J’ai besoin de sentir mon corps se libérer de ses toxines en faisant du sport et j’ai besoin de la piscine car l’eau me berce, l’eau m’apaise. On est loin de la période où j’étais encore aquaphobe et où l’eau me terrifiait. Je serais vraiment déçue que l’on me dise de stopper la piscine alors que j’ai dépassé ma peur et que je commence à vraiment apprécier être dans l’eau et nager ! Alors dois-je utiliser un pince-nez mais j’ai peur d’être gênée et de m’étouffer ?!

Je ne veux pas dépendre de la Ventoline

Lorsque je suis retournée mercredi dernier, après avoir loupé deux cours suite à une grosse rhinite, j’ai eu peur car mon nez s’est bouchée en rentrant chez moi. Le lendemain matin, ça allait, il coule plus que d’habitude en ce moment, mais au moins il ne se bouche pas. Mais j’ai pas vraiment envie que cela devienne une source d’appréhension à chaque fin de séance. Là, il y a deux semaines de vacances donc je pense que je ne vais pas y aller pendant mes vacances.
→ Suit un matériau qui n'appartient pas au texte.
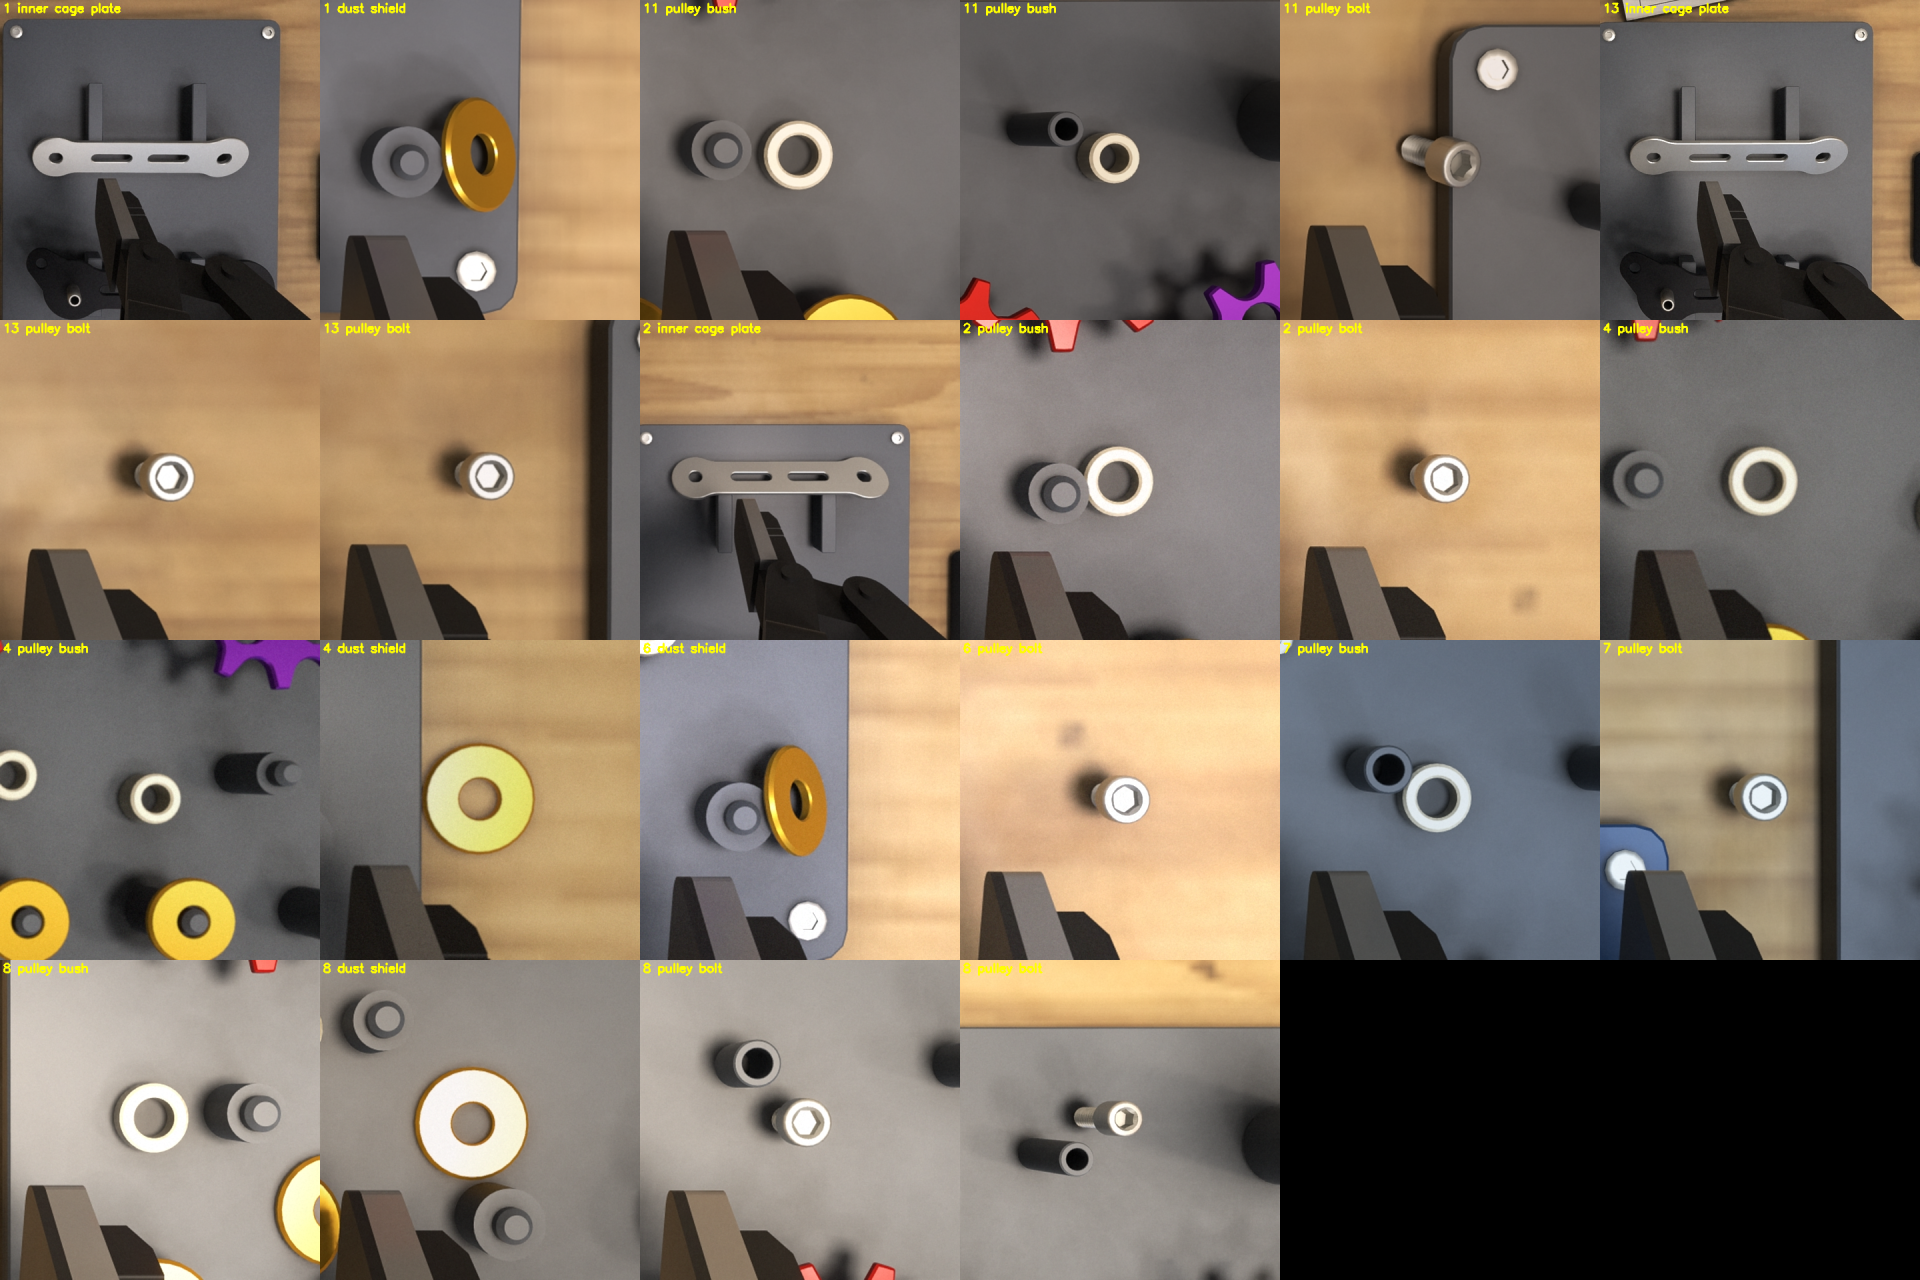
Je vais juste aller à la salle de sport en n’oubliant pas ma ventoline. Lundi dernier, je ne l’avais pas. Je me suis dit tant pis et bien je n’ai pas du tout pu terminer ma séance. Je toussais et commençait à ne plus pouvoir respirer ! Alors que si je prends de la ventoline quelques minutes avant ma séance de sport, je peux l’assurer sans problème. Mais je voudrais bien ne pas avoir à en prendre et pouvoir faire mes séances tout de même. Pour cela, en trouvant ce à quoi je suis allergique ou en tout cas, en trouvant cette cause d’asthme d’effort. Surtout qu’à force de tousser, je retrouve mes douleurs aux côtes et au dos.